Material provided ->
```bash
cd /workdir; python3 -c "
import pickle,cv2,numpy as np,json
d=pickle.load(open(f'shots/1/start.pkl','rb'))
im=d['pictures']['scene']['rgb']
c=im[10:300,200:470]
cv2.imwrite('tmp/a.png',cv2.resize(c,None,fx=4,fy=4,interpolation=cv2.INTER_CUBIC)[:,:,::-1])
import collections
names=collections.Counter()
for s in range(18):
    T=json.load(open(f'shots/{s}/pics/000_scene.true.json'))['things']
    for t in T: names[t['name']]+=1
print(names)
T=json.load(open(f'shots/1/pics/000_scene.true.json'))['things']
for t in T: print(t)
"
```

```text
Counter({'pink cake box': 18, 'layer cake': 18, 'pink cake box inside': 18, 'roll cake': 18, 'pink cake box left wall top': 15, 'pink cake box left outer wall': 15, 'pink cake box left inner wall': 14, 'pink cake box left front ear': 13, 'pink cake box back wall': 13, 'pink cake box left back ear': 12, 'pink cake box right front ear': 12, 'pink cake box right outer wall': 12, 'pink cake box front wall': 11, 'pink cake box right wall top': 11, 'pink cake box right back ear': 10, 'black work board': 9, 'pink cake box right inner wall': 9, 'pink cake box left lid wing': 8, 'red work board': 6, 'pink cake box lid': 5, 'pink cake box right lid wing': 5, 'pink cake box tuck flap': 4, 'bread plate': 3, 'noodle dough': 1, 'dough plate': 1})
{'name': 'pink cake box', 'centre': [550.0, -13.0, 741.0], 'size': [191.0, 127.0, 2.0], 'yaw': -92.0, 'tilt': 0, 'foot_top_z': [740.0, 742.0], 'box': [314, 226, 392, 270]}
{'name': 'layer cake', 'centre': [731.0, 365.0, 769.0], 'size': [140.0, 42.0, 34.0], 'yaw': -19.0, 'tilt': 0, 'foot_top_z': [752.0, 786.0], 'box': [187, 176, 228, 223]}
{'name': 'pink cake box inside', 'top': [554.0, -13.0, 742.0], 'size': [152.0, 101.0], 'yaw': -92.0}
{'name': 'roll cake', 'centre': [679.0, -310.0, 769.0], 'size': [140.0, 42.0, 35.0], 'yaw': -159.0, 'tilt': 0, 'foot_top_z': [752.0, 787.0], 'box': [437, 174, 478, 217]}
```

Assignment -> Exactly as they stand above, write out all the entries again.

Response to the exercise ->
```bash
cd /workdir; python3 -c "
import pickle,cv2,numpy as np,json
d=pickle.load(open(f'shots/1/start.pkl','rb'))
im=d['pictures']['scene']['rgb']
c=im[10:300,200:470]
cv2.imwrite('tmp/a.png',cv2.resize(c,None,fx=4,fy=4,interpolation=cv2.INTER_CUBIC)[:,:,::-1])
import collections
names=collections.Counter()
for s in range(18):
    T=json.load(open(f'shots/{s}/pics/000_scene.true.json'))['things']
    for t in T: names[t['name']]+=1
print(names)
T=json.load(open(f'shots/1/pics/000_scene.true.json'))['things']
for t in T: print(t)
"
```

```text
Counter({'pink cake box': 18, 'layer cake': 18, 'pink cake box inside': 18, 'roll cake': 18, 'pink cake box left wall top': 15, 'pink cake box left outer wall': 15, 'pink cake box left inner wall': 14, 'pink cake box left front ear': 13, 'pink cake box back wall': 13, 'pink cake box left back ear': 12, 'pink cake box right front ear': 12, 'pink cake box right outer wall': 12, 'pink cake box front wall': 11, 'pink cake box right wall top': 11, 'pink cake box right back ear': 10, 'black work board': 9, 'pink cake box right inner wall': 9, 'pink cake box left lid wing': 8, 'red work board': 6, 'pink cake box lid': 5, 'pink cake box right lid wing': 5, 'pink cake box tuck flap': 4, 'bread plate': 3, 'noodle dough': 1, 'dough plate': 1})
{'name': 'pink cake box', 'centre': [550.0, -13.0, 741.0], 'size': [191.0, 127.0, 2.0], 'yaw': -92.0, 'tilt': 0, 'foot_top_z': [740.0, 742.0], 'box': [314, 226, 392, 270]}
{'name': 'layer cake', 'centre': [731.0, 365.0, 769.0], 'size': [140.0, 42.0, 34.0], 'yaw': -19.0, 'tilt': 0, 'foot_top_z': [752.0, 786.0], 'box': [187, 176, 228, 223]}
{'name': 'pink cake box inside', 'top': [554.0, -13.0, 742.0], 'size': [152.0, 101.0], 'yaw': -92.0}
{'name': 'roll cake', 'centre': [679.0, -310.0, 769.0], 'size': [140.0, 42.0, 35.0], 'yaw': -159.0, 'tilt': 0, 'foot_top_z': [752.0, 787.0], 'box': [437, 174, 478, 217]}
```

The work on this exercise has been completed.